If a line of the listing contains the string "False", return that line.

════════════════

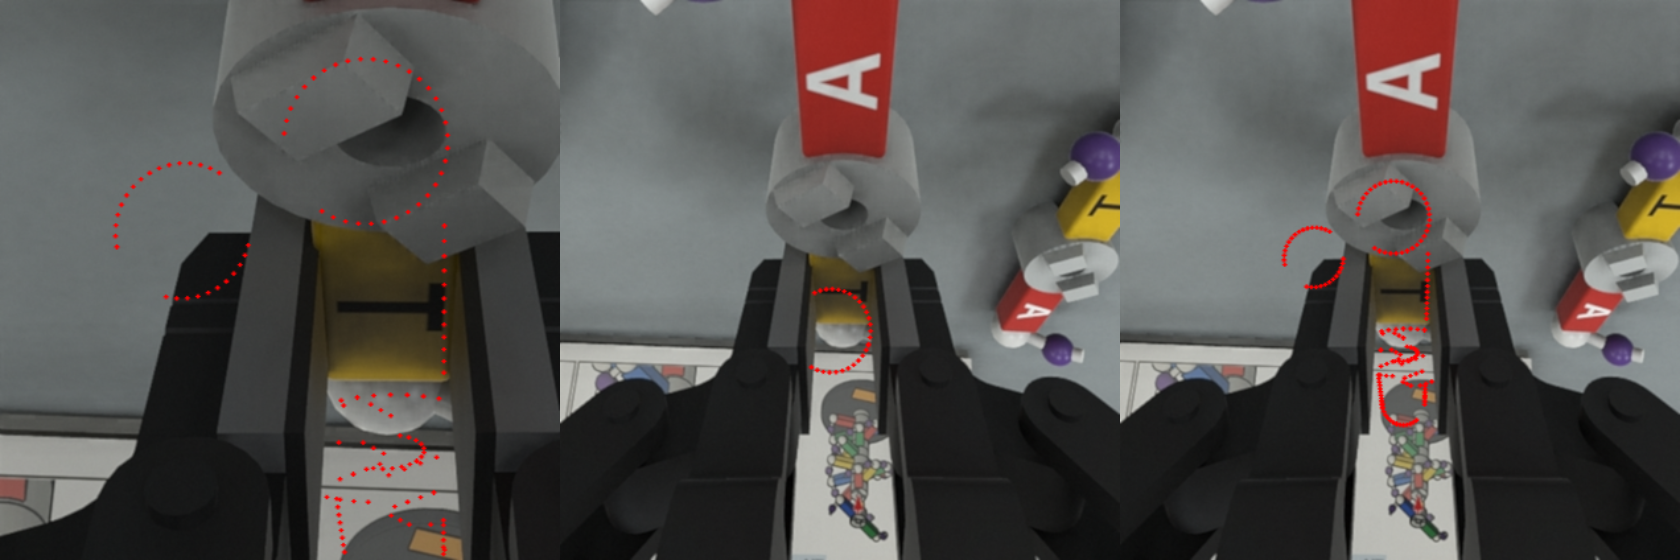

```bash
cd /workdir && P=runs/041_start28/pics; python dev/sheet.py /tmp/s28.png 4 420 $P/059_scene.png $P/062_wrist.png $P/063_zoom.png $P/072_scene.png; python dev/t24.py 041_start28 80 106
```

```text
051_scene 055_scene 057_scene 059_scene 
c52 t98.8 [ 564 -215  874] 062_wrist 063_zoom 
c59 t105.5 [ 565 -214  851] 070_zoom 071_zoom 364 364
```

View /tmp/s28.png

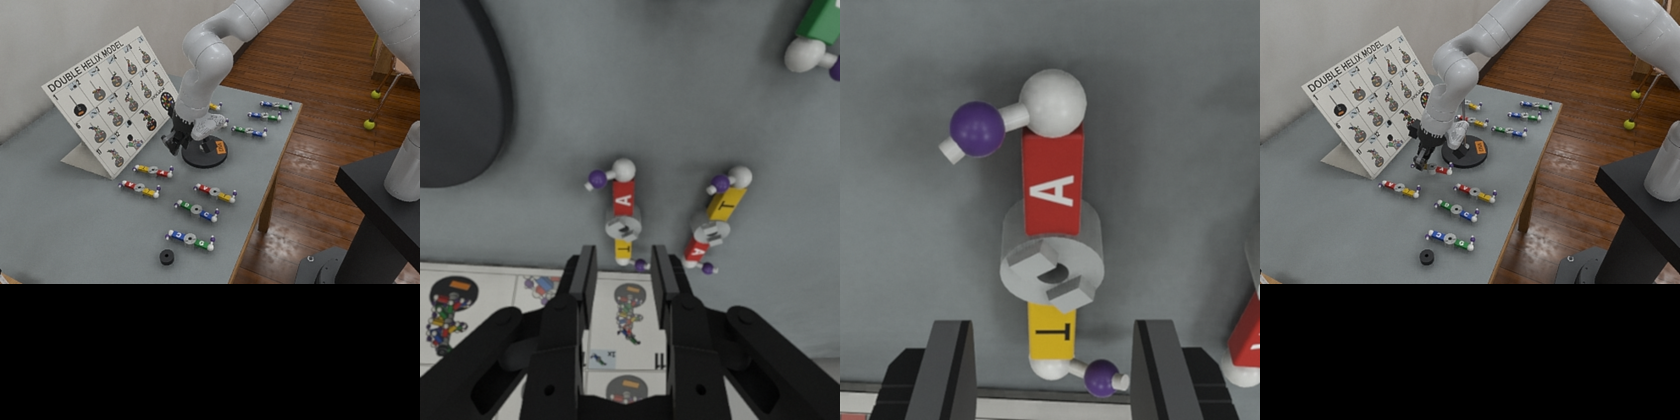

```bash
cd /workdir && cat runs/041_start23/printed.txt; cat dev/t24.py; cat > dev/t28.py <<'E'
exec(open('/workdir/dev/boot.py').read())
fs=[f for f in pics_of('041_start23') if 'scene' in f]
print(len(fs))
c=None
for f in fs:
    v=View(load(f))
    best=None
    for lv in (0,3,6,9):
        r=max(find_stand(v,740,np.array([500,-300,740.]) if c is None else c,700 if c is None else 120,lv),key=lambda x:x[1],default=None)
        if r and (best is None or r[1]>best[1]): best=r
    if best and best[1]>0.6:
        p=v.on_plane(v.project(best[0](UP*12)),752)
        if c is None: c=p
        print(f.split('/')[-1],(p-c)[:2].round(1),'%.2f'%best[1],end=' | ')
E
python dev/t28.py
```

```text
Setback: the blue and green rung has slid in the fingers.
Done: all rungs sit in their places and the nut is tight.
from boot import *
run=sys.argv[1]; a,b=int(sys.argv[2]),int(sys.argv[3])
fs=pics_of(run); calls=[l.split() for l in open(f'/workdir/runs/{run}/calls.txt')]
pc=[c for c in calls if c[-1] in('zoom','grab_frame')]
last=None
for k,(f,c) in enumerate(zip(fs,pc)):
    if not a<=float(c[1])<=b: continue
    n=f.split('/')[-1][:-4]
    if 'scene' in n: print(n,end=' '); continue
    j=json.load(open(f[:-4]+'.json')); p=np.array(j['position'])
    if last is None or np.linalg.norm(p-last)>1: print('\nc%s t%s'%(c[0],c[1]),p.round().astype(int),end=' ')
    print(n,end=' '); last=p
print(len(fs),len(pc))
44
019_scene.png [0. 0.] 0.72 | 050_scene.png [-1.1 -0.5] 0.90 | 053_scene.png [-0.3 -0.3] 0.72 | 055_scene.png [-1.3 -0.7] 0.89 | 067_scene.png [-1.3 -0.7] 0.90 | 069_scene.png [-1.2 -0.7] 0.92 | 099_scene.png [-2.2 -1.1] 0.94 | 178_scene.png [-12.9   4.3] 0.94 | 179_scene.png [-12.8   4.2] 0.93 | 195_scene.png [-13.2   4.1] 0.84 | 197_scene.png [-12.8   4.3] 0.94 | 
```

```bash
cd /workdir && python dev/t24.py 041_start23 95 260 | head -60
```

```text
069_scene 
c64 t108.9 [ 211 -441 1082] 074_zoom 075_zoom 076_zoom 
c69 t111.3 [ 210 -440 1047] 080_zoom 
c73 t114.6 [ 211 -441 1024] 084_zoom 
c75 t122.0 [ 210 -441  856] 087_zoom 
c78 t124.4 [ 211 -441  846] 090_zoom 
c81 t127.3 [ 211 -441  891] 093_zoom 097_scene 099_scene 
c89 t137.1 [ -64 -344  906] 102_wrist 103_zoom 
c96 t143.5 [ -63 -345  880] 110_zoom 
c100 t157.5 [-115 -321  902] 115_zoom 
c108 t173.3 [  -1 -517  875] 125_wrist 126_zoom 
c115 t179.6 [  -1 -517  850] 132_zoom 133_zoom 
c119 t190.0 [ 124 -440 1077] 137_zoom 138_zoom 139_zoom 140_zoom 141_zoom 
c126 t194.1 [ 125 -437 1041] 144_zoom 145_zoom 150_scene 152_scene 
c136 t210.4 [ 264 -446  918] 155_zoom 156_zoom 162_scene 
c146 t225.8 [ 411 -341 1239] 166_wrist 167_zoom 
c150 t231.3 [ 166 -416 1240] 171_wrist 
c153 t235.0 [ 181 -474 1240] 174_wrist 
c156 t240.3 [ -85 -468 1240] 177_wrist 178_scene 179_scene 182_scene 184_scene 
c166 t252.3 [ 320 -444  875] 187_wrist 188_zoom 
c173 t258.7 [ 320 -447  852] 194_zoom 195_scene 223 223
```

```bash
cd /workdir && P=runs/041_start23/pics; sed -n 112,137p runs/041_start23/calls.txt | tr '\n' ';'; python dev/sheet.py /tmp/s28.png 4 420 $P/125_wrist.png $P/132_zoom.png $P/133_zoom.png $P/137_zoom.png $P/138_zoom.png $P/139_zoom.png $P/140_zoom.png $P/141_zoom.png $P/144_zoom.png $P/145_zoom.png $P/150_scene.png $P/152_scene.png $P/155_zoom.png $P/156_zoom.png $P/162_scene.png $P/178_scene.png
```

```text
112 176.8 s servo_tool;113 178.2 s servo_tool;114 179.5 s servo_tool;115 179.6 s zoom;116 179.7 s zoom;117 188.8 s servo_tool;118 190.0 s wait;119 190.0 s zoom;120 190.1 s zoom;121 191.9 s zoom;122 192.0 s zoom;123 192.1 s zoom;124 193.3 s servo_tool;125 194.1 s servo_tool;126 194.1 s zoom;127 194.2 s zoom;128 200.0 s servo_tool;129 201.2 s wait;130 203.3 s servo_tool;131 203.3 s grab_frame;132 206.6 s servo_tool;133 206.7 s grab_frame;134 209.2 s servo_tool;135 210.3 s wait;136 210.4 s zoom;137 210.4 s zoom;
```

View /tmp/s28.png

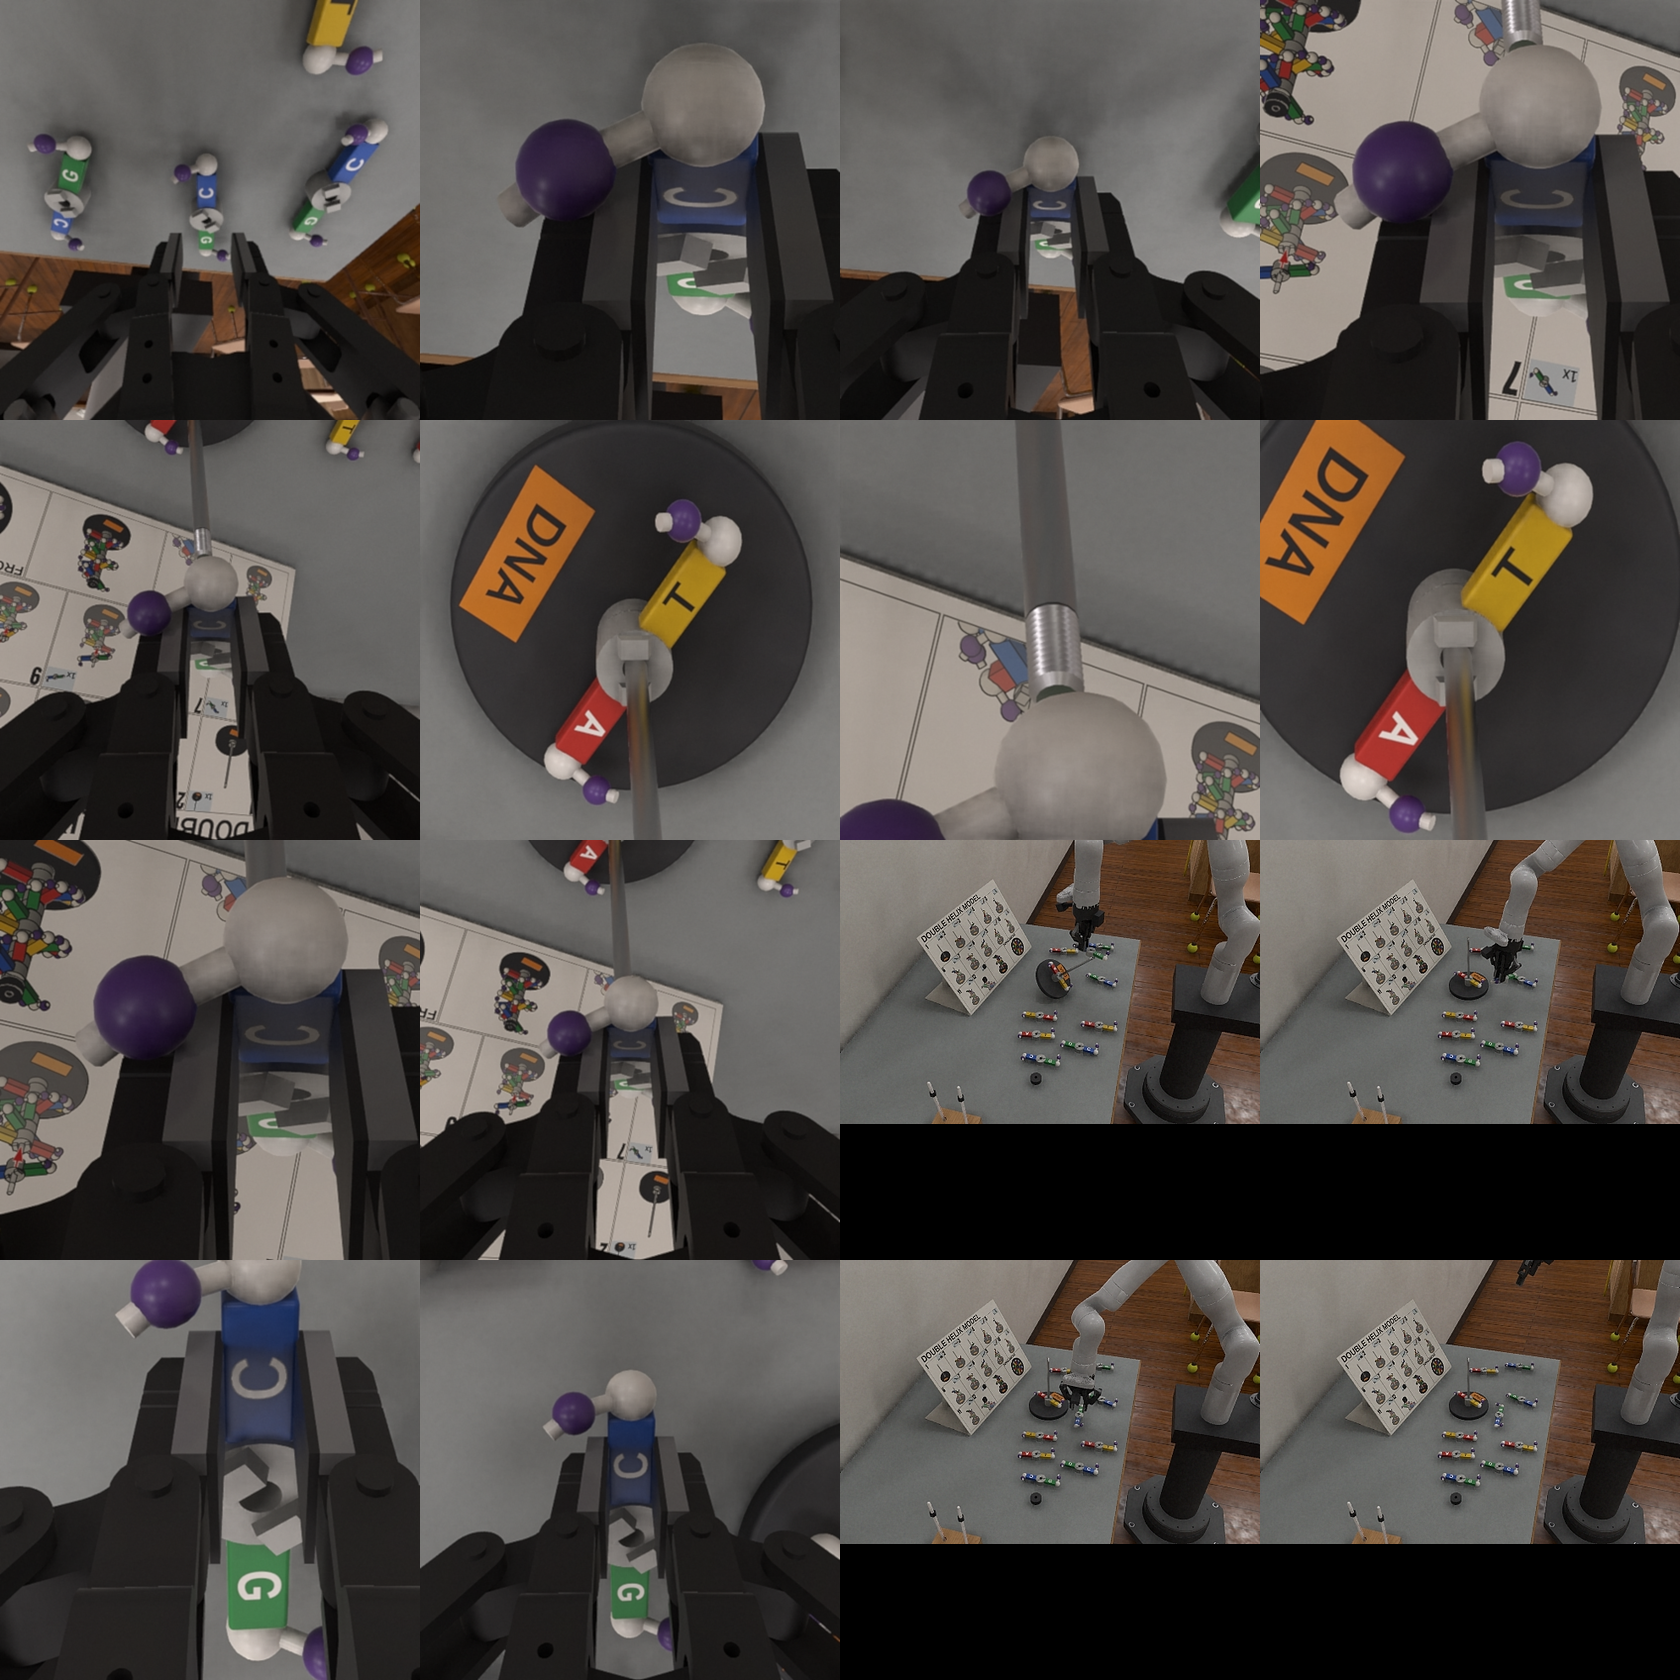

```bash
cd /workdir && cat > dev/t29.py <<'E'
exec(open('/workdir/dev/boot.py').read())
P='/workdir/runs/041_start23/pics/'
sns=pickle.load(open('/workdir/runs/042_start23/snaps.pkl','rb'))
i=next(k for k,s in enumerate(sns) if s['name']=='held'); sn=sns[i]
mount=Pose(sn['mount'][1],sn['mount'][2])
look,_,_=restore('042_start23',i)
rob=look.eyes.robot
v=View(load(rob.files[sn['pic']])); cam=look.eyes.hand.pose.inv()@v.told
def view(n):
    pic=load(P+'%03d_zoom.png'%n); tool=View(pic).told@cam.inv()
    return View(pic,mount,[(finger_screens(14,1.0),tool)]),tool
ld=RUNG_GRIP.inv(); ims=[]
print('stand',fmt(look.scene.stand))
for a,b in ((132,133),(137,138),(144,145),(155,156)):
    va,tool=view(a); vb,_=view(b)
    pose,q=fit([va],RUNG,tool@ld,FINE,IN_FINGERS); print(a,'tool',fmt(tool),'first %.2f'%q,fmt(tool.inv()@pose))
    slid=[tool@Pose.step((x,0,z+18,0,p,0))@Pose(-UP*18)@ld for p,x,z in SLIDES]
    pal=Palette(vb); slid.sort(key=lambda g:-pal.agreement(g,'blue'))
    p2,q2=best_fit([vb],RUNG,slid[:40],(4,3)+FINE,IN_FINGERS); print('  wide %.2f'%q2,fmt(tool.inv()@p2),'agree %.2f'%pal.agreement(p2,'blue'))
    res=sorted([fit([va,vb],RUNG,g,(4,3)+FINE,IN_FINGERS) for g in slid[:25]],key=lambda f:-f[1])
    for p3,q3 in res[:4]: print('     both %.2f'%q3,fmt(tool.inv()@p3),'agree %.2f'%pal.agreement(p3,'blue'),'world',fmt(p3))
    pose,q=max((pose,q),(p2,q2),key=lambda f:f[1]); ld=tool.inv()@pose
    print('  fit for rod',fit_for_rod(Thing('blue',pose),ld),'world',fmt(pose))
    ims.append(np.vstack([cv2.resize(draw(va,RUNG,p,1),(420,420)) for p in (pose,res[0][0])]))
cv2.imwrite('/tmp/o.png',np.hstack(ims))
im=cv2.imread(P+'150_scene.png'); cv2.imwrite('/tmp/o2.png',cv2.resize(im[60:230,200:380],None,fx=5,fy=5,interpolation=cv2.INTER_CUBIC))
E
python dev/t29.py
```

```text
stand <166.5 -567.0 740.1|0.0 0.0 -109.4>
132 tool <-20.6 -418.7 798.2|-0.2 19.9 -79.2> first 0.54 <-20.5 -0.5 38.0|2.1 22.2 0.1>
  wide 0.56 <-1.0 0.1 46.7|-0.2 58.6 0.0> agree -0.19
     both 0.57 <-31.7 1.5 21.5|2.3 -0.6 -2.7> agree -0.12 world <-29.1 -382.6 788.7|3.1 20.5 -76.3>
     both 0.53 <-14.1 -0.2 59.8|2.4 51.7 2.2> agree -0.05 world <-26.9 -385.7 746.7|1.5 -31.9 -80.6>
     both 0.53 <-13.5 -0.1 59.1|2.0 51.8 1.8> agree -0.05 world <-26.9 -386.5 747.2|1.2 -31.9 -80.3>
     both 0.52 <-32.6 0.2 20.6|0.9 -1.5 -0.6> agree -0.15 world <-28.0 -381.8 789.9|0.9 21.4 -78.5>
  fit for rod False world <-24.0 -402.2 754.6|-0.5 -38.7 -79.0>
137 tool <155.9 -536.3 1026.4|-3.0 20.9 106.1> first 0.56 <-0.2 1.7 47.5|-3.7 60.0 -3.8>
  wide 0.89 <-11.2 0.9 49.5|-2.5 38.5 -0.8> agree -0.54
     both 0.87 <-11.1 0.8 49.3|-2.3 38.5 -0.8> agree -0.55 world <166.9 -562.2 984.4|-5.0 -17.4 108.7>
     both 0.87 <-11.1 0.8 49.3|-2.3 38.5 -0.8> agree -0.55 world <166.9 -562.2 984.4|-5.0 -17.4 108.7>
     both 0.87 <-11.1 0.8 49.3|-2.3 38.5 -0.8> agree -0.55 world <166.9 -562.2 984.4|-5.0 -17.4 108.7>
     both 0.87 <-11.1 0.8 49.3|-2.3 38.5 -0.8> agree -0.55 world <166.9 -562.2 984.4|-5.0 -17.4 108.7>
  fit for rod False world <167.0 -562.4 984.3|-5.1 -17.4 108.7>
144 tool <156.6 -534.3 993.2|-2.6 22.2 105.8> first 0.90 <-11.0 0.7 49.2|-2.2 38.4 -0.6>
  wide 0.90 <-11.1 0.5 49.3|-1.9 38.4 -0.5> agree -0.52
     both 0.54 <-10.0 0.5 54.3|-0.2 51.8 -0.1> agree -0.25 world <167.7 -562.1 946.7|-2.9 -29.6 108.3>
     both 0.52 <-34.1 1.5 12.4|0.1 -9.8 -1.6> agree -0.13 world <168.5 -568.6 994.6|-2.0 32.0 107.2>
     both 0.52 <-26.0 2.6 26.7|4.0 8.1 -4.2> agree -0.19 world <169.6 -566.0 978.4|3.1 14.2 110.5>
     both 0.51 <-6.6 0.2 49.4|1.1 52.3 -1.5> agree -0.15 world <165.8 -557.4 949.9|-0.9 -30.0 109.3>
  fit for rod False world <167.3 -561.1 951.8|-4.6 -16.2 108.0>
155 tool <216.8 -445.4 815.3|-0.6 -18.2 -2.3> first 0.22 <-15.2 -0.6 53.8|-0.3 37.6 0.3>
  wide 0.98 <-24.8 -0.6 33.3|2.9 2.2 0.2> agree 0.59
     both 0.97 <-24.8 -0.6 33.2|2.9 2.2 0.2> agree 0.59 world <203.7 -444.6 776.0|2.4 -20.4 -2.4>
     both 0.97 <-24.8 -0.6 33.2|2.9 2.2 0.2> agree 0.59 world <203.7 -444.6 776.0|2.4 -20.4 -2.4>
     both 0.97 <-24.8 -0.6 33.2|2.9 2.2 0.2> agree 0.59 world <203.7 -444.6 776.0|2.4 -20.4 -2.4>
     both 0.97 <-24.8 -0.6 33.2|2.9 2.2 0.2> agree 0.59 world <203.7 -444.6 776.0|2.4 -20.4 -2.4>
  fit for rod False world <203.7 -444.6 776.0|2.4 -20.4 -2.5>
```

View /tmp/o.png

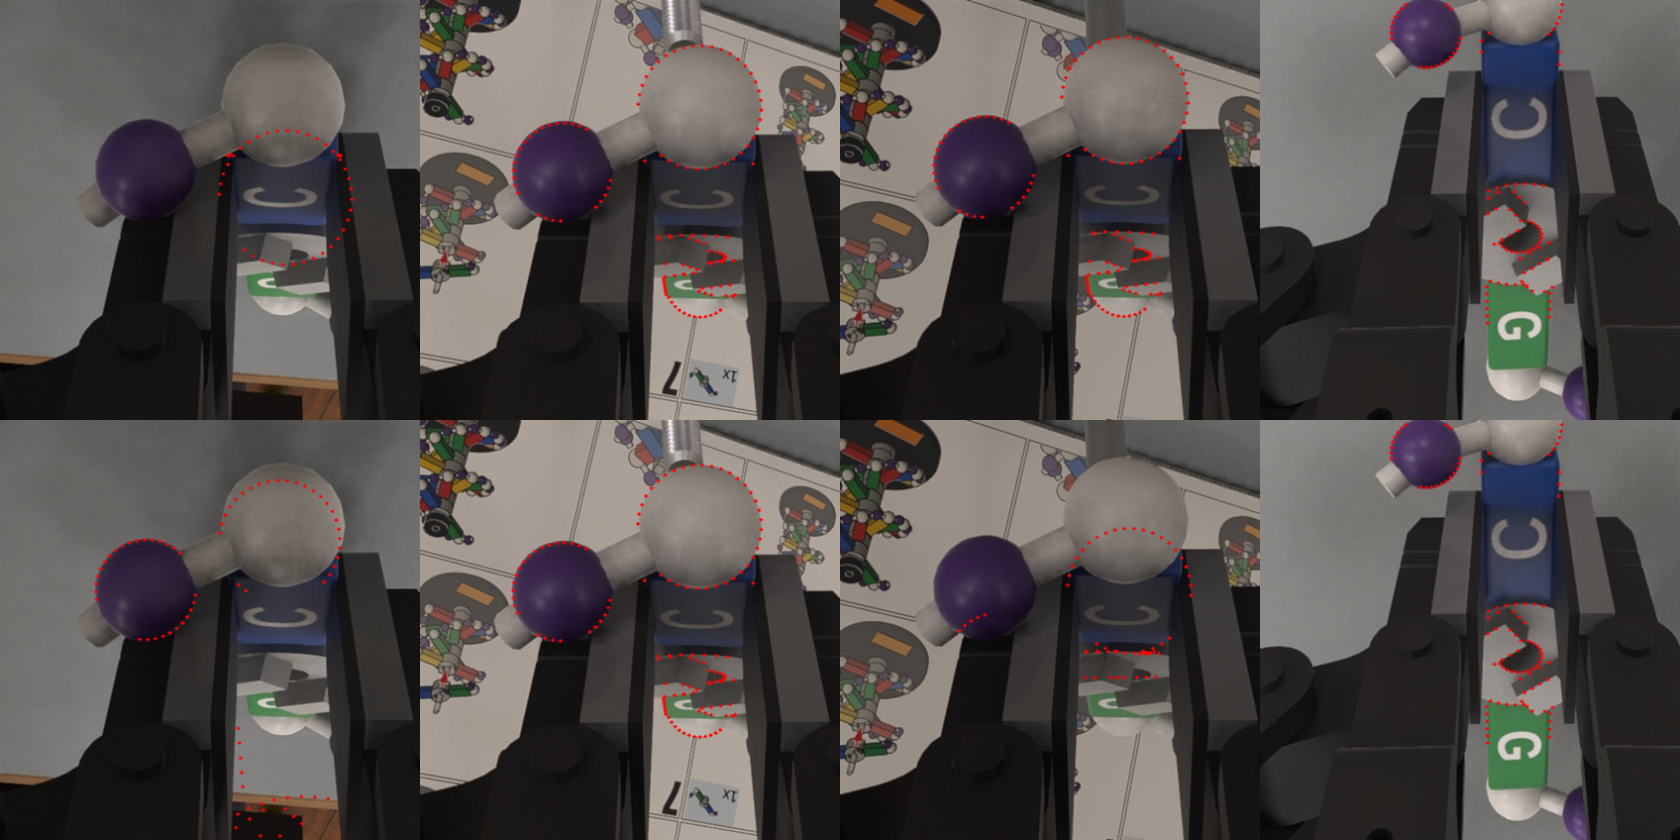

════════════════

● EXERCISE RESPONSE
  fit for rod False world <-24.0 -402.2 754.6|-0.5 -38.7 -79.0>
  fit for rod False world <167.0 -562.4 984.3|-5.1 -17.4 108.7>
  fit for rod False world <167.3 -561.1 951.8|-4.6 -16.2 108.0>
  fit for rod False world <203.7 -444.6 776.0|2.4 -20.4 -2.5>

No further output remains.